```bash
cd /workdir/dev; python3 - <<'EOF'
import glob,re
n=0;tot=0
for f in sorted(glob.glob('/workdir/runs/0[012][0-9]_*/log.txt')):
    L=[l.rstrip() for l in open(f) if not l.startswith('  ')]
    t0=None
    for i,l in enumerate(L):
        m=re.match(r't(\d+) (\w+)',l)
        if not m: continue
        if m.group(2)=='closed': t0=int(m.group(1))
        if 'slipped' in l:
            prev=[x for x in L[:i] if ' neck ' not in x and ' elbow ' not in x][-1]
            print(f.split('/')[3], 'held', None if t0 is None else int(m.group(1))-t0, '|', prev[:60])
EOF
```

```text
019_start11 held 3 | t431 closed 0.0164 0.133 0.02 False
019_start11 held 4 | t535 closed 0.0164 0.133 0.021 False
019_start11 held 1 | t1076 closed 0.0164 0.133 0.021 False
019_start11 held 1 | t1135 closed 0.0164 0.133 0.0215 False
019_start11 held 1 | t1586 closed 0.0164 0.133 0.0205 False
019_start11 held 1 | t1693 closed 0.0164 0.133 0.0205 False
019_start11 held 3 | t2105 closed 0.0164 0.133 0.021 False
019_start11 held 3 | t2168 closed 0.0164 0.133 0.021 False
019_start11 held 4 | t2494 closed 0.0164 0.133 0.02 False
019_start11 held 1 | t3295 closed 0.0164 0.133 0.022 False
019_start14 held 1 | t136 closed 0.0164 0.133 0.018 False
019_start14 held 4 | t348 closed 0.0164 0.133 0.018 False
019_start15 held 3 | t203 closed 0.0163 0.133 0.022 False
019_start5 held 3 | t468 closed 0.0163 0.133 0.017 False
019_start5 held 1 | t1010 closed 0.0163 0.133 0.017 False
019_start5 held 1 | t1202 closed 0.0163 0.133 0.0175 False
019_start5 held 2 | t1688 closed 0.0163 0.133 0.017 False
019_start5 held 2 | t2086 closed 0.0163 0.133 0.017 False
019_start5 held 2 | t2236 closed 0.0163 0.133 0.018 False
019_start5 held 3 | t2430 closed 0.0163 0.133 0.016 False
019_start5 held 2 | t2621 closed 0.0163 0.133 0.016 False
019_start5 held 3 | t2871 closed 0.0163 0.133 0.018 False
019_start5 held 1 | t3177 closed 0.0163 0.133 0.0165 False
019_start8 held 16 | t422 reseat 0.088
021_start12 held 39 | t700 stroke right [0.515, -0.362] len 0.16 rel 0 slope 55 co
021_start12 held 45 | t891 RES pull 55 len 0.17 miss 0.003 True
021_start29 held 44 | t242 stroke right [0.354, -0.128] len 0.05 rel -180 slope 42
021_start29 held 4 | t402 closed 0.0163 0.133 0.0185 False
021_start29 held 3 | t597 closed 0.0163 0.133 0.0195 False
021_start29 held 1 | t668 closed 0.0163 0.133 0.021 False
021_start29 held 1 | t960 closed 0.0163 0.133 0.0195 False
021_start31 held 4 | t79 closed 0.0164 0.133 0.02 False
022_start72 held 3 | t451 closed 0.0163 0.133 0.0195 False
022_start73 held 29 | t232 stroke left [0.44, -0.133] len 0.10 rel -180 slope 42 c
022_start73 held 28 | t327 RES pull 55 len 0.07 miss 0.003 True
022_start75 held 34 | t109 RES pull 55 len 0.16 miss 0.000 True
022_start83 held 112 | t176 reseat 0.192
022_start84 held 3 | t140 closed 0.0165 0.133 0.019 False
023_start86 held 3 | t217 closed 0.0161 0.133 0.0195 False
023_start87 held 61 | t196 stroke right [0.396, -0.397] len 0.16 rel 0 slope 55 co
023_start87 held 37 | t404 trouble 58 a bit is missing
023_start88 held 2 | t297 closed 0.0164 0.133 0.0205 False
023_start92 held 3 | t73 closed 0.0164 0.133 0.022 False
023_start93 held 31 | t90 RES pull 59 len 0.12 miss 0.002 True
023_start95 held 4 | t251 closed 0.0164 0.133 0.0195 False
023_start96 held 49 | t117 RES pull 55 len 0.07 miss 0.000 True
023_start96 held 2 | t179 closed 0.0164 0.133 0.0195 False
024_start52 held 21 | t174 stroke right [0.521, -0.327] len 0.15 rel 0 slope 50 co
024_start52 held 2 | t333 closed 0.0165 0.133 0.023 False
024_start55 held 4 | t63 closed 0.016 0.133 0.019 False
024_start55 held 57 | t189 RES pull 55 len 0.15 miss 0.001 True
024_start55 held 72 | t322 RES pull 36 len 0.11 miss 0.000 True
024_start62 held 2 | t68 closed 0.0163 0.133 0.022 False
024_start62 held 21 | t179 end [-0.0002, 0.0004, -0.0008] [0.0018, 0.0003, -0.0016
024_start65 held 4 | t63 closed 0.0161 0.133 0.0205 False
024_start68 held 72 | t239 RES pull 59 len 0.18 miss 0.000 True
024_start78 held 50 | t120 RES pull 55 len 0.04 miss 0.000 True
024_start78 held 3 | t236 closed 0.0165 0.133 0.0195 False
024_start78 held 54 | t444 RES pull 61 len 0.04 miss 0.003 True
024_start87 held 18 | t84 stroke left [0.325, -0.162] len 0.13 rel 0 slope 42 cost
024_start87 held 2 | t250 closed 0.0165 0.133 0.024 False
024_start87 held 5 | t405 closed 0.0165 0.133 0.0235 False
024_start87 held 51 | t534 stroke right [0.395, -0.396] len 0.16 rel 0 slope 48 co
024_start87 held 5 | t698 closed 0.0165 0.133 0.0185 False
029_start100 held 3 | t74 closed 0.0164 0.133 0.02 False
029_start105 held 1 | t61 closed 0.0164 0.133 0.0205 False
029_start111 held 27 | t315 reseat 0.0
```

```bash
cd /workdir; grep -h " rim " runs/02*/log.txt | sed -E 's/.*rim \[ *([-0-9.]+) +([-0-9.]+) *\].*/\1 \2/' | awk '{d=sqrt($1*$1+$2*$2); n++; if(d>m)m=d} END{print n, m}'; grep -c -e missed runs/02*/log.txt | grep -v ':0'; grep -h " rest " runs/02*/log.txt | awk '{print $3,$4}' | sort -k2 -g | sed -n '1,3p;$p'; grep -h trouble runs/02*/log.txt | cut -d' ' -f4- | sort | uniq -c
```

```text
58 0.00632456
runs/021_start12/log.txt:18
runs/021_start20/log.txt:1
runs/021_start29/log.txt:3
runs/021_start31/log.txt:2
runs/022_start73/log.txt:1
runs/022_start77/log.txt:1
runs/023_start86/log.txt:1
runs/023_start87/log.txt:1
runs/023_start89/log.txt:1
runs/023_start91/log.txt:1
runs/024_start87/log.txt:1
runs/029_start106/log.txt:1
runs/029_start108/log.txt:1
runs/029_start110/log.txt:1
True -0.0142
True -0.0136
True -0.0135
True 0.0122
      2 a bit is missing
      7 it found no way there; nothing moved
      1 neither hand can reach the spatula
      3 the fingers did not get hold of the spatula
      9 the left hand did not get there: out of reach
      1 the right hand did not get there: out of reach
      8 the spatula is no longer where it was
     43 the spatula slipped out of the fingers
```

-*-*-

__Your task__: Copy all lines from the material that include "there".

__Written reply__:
      7 it found no way there; nothing moved
      9 the left hand did not get there: out of reach
      1 the right hand did not get there: out of reach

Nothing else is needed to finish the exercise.